Offene Immobilienfonds (OIFs) profitierten in den letzten Jahren von den steigenden Mieten und Kaufpreisen – die allerdings auch mehr und mehr zu einem Problem werden. Denn die Anleger rennen den OIF-Anbietern regelrecht die Türen ein. Im letzten Jahr überwiesen sie ihnen laut Fondsverband BVI rund 6,7 Milliarden Euro. Damit verwalten OIFs nun über 95 Milliarden Euro (Stand: Ende August). Doch wohin mit dem ganzen frischen Geld?

Die Immobilienpreise sind in den A- und zunehmend auch in den B-Lagen teilweise in schwindelerregende Höhen gestiegen. Lukrative Kaufgelegenheiten lassen sich auch mit bester Vernetzung im Markt kaum noch finden. Die Investorengelder wollen jedoch investiert sein, schließlich werfen sie sonst praktisch keine Zinsen ab – und verwässern damit die Performance des Gesamtfonds. Derzeit halten die OIFs im Schnitt 21 Prozent Liquidität. Das ist zwar weniger als 2017, aber immer noch eine vergleichsweise hohe Quote.

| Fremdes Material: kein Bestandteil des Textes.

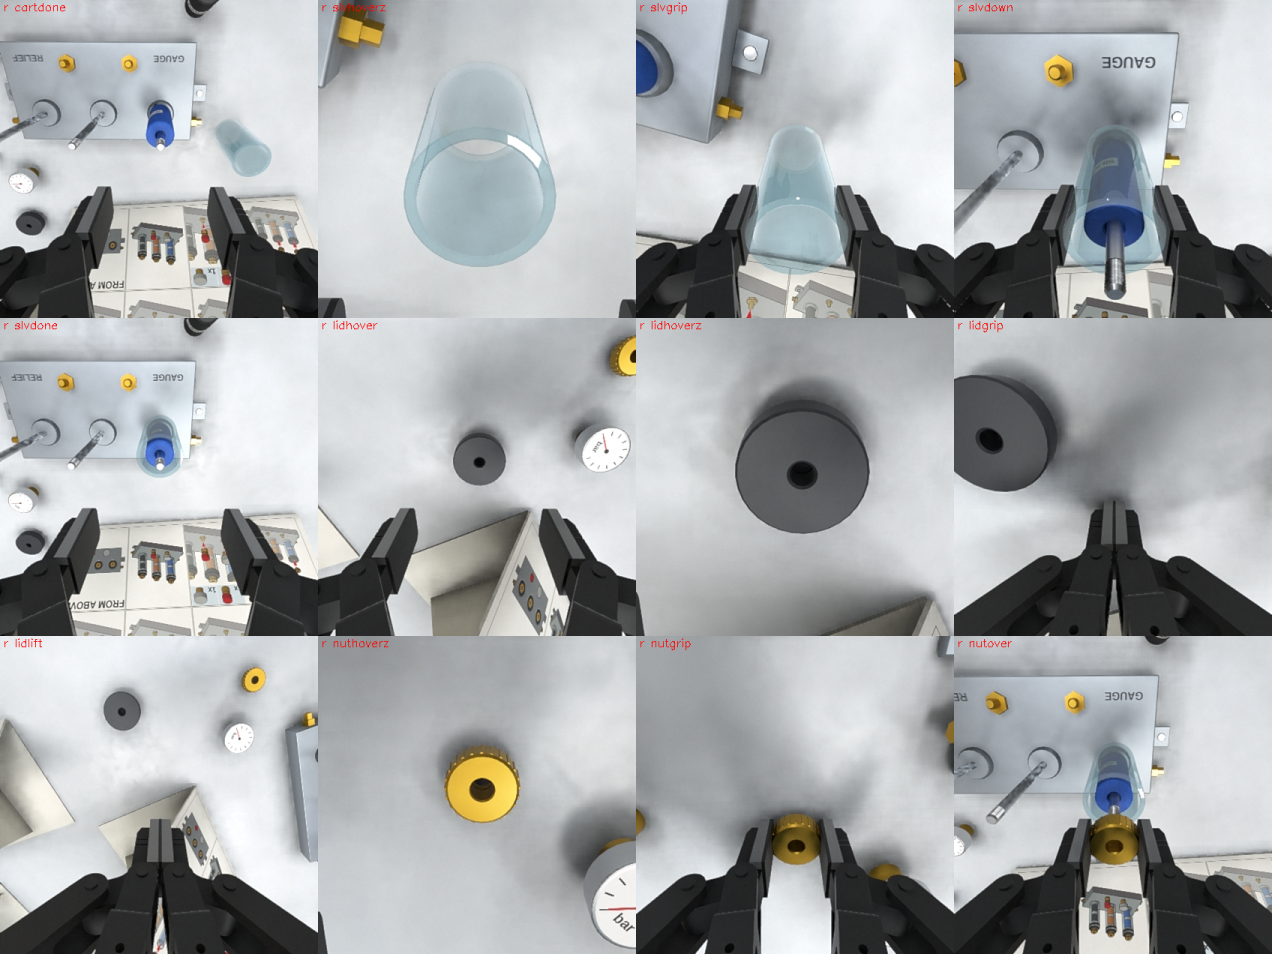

Solange die Leitzinsen am Boden verharren, bleiben auch Sachwerte wie Immobilien bei den Anlegern sehr beliebt. Die Fondsbranche reagiert mit stetigen OIF-Neuemissionen. Doch das Anlagerisiko wird notwendigerweise wachsen müssen, denn sichere Renditebringer sind am heutigen Immobilienmarkt Mangelware.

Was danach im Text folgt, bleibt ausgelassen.